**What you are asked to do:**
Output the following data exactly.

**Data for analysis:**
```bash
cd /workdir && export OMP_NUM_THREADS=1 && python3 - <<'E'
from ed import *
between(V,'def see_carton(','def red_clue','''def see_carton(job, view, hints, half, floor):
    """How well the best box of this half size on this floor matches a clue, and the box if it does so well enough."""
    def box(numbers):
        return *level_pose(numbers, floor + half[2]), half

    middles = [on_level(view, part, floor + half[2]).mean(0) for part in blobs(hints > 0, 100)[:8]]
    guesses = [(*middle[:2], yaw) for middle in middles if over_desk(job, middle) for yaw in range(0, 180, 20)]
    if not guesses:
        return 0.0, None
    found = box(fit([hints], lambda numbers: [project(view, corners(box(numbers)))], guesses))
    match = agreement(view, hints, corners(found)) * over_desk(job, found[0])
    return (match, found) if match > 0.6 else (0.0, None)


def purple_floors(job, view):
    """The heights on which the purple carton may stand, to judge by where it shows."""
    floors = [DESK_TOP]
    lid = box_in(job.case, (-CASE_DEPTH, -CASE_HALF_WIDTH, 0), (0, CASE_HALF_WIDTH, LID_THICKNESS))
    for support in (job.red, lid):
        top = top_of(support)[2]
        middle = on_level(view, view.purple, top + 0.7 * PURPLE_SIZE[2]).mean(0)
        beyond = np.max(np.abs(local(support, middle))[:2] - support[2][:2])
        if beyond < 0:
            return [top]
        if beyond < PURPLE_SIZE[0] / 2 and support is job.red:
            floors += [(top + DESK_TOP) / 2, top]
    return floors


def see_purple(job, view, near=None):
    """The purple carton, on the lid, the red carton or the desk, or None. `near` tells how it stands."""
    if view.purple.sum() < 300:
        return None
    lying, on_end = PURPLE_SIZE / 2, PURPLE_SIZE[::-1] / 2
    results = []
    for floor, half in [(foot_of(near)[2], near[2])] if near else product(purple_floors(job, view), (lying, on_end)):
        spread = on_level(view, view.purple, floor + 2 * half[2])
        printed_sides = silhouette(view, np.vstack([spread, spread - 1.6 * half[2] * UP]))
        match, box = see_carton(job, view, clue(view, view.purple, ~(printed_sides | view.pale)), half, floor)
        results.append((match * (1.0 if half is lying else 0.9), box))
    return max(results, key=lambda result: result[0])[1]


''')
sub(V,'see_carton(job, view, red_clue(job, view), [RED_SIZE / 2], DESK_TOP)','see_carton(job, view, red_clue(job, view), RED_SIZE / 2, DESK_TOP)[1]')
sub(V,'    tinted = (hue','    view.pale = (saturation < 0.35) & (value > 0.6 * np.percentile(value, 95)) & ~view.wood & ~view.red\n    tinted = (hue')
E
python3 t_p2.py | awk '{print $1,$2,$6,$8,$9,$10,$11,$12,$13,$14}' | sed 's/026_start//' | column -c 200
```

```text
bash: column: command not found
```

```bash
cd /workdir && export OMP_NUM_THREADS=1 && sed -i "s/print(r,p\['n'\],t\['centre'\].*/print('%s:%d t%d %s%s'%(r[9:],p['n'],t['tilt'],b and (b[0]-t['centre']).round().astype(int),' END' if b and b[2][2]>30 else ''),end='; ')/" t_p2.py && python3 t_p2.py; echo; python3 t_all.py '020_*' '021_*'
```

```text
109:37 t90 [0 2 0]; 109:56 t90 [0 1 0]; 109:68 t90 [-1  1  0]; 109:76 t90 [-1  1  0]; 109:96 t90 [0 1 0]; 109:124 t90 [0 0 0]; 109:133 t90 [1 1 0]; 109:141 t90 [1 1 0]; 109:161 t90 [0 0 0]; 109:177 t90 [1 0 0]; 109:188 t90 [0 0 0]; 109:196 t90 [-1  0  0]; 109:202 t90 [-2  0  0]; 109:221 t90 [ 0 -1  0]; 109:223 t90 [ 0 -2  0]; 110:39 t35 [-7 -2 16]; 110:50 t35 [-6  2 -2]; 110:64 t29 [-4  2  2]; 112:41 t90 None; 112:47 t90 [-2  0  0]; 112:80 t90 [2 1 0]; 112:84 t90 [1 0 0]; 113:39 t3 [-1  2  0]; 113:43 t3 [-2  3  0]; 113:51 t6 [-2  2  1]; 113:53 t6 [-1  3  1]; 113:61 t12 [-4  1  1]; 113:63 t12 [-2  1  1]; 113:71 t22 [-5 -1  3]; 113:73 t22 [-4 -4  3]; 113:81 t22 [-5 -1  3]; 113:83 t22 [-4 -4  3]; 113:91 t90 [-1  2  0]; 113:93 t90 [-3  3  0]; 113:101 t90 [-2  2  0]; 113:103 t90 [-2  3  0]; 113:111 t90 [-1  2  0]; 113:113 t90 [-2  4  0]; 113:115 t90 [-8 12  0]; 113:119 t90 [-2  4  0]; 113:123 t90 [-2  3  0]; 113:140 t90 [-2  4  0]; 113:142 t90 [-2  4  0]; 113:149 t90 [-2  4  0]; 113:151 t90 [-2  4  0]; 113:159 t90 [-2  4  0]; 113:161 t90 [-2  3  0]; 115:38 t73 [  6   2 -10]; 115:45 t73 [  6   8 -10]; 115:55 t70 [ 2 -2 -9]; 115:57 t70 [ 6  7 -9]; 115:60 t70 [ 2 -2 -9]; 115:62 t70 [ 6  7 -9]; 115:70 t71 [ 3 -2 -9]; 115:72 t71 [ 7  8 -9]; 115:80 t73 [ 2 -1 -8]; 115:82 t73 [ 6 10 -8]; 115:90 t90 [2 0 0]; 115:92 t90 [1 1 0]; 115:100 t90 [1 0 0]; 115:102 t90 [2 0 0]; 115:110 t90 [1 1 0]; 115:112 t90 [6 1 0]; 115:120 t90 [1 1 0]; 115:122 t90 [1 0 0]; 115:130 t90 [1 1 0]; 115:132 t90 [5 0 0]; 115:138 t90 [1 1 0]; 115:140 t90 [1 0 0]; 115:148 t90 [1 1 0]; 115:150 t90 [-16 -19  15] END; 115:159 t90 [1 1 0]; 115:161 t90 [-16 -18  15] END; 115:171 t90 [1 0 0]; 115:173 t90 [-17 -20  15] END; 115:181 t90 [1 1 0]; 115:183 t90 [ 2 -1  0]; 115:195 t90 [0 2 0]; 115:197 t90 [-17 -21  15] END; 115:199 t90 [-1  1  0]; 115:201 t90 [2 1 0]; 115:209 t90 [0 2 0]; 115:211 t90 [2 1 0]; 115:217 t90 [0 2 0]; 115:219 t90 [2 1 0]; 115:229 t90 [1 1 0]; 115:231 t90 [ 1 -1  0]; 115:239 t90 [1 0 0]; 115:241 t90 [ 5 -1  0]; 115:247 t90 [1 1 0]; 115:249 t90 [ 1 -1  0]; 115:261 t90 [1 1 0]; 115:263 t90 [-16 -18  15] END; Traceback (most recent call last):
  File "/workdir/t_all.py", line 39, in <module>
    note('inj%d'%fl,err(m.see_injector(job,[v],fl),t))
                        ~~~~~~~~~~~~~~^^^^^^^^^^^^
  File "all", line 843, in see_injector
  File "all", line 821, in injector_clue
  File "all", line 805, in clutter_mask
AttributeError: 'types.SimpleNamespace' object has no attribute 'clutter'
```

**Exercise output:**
```bash
cd /workdir && export OMP_NUM_THREADS=1 && python3 - <<'E'
from ed import *
between(V,'def see_carton(','def red_clue','''def see_carton(job, view, hints, half, floor):
    """How well the best box of this half size on this floor matches a clue, and the box if it does so well enough."""
    def box(numbers):
        return *level_pose(numbers, floor + half[2]), half

    middles = [on_level(view, part, floor + half[2]).mean(0) for part in blobs(hints > 0, 100)[:8]]
    guesses = [(*middle[:2], yaw) for middle in middles if over_desk(job, middle) for yaw in range(0, 180, 20)]
    if not guesses:
        return 0.0, None
    found = box(fit([hints], lambda numbers: [project(view, corners(box(numbers)))], guesses))
    match = agreement(view, hints, corners(found)) * over_desk(job, found[0])
    return (match, found) if match > 0.6 else (0.0, None)


def purple_floors(job, view):
    """The heights on which the purple carton may stand, to judge by where it shows."""
    floors = [DESK_TOP]
    lid = box_in(job.case, (-CASE_DEPTH, -CASE_HALF_WIDTH, 0), (0, CASE_HALF_WIDTH, LID_THICKNESS))
    for support in (job.red, lid):
        top = top_of(support)[2]
        middle = on_level(view, view.purple, top + 0.7 * PURPLE_SIZE[2]).mean(0)
        beyond = np.max(np.abs(local(support, middle))[:2] - support[2][:2])
        if beyond < 0:
            return [top]
        if beyond < PURPLE_SIZE[0] / 2 and support is job.red:
            floors += [(top + DESK_TOP) / 2, top]
    return floors


def see_purple(job, view, near=None):
    """The purple carton, on the lid, the red carton or the desk, or None. `near` tells how it stands."""
    if view.purple.sum() < 300:
        return None
    lying, on_end = PURPLE_SIZE / 2, PURPLE_SIZE[::-1] / 2
    results = []
    for floor, half in [(foot_of(near)[2], near[2])] if near else product(purple_floors(job, view), (lying, on_end)):
        spread = on_level(view, view.purple, floor + 2 * half[2])
        printed_sides = silhouette(view, np.vstack([spread, spread - 1.6 * half[2] * UP]))
        match, box = see_carton(job, view, clue(view, view.purple, ~(printed_sides | view.pale)), half, floor)
        results.append((match * (1.0 if half is lying else 0.9), box))
    return max(results, key=lambda result: result[0])[1]


''')
sub(V,'see_carton(job, view, red_clue(job, view), [RED_SIZE / 2], DESK_TOP)','see_carton(job, view, red_clue(job, view), RED_SIZE / 2, DESK_TOP)[1]')
sub(V,'    tinted = (hue','    view.pale = (saturation < 0.35) & (value > 0.6 * np.percentile(value, 95)) & ~view.wood & ~view.red\n    tinted = (hue')
E
python3 t_p2.py | awk '{print $1,$2,$6,$8,$9,$10,$11,$12,$13,$14}' | sed 's/026_start//' | column -c 200
```

```text
bash: column: command not found
```

```bash
cd /workdir && export OMP_NUM_THREADS=1 && sed -i "s/print(r,p\['n'\],t\['centre'\].*/print('%s:%d t%d %s%s'%(r[9:],p['n'],t['tilt'],b and (b[0]-t['centre']).round().astype(int),' END' if b and b[2][2]>30 else ''),end='; ')/" t_p2.py && python3 t_p2.py; echo; python3 t_all.py '020_*' '021_*'
```

```text
109:37 t90 [0 2 0]; 109:56 t90 [0 1 0]; 109:68 t90 [-1  1  0]; 109:76 t90 [-1  1  0]; 109:96 t90 [0 1 0]; 109:124 t90 [0 0 0]; 109:133 t90 [1 1 0]; 109:141 t90 [1 1 0]; 109:161 t90 [0 0 0]; 109:177 t90 [1 0 0]; 109:188 t90 [0 0 0]; 109:196 t90 [-1  0  0]; 109:202 t90 [-2  0  0]; 109:221 t90 [ 0 -1  0]; 109:223 t90 [ 0 -2  0]; 110:39 t35 [-7 -2 16]; 110:50 t35 [-6  2 -2]; 110:64 t29 [-4  2  2]; 112:41 t90 None; 112:47 t90 [-2  0  0]; 112:80 t90 [2 1 0]; 112:84 t90 [1 0 0]; 113:39 t3 [-1  2  0]; 113:43 t3 [-2  3  0]; 113:51 t6 [-2  2  1]; 113:53 t6 [-1  3  1]; 113:61 t12 [-4  1  1]; 113:63 t12 [-2  1  1]; 113:71 t22 [-5 -1  3]; 113:73 t22 [-4 -4  3]; 113:81 t22 [-5 -1  3]; 113:83 t22 [-4 -4  3]; 113:91 t90 [-1  2  0]; 113:93 t90 [-3  3  0]; 113:101 t90 [-2  2  0]; 113:103 t90 [-2  3  0]; 113:111 t90 [-1  2  0]; 113:113 t90 [-2  4  0]; 113:115 t90 [-8 12  0]; 113:119 t90 [-2  4  0]; 113:123 t90 [-2  3  0]; 113:140 t90 [-2  4  0]; 113:142 t90 [-2  4  0]; 113:149 t90 [-2  4  0]; 113:151 t90 [-2  4  0]; 113:159 t90 [-2  4  0]; 113:161 t90 [-2  3  0]; 115:38 t73 [  6   2 -10]; 115:45 t73 [  6   8 -10]; 115:55 t70 [ 2 -2 -9]; 115:57 t70 [ 6  7 -9]; 115:60 t70 [ 2 -2 -9]; 115:62 t70 [ 6  7 -9]; 115:70 t71 [ 3 -2 -9]; 115:72 t71 [ 7  8 -9]; 115:80 t73 [ 2 -1 -8]; 115:82 t73 [ 6 10 -8]; 115:90 t90 [2 0 0]; 115:92 t90 [1 1 0]; 115:100 t90 [1 0 0]; 115:102 t90 [2 0 0]; 115:110 t90 [1 1 0]; 115:112 t90 [6 1 0]; 115:120 t90 [1 1 0]; 115:122 t90 [1 0 0]; 115:130 t90 [1 1 0]; 115:132 t90 [5 0 0]; 115:138 t90 [1 1 0]; 115:140 t90 [1 0 0]; 115:148 t90 [1 1 0]; 115:150 t90 [-16 -19  15] END; 115:159 t90 [1 1 0]; 115:161 t90 [-16 -18  15] END; 115:171 t90 [1 0 0]; 115:173 t90 [-17 -20  15] END; 115:181 t90 [1 1 0]; 115:183 t90 [ 2 -1  0]; 115:195 t90 [0 2 0]; 115:197 t90 [-17 -21  15] END; 115:199 t90 [-1  1  0]; 115:201 t90 [2 1 0]; 115:209 t90 [0 2 0]; 115:211 t90 [2 1 0]; 115:217 t90 [0 2 0]; 115:219 t90 [2 1 0]; 115:229 t90 [1 1 0]; 115:231 t90 [ 1 -1  0]; 115:239 t90 [1 0 0]; 115:241 t90 [ 5 -1  0]; 115:247 t90 [1 1 0]; 115:249 t90 [ 1 -1  0]; 115:261 t90 [1 1 0]; 115:263 t90 [-16 -18  15] END; Traceback (most recent call last):
  File "/workdir/t_all.py", line 39, in <module>
    note('inj%d'%fl,err(m.see_injector(job,[v],fl),t))
                        ~~~~~~~~~~~~~~^^^^^^^^^^^^
  File "all", line 843, in see_injector
  File "all", line 821, in injector_clue
  File "all", line 805, in clutter_mask
AttributeError: 'types.SimpleNamespace' object has no attribute 'clutter'
```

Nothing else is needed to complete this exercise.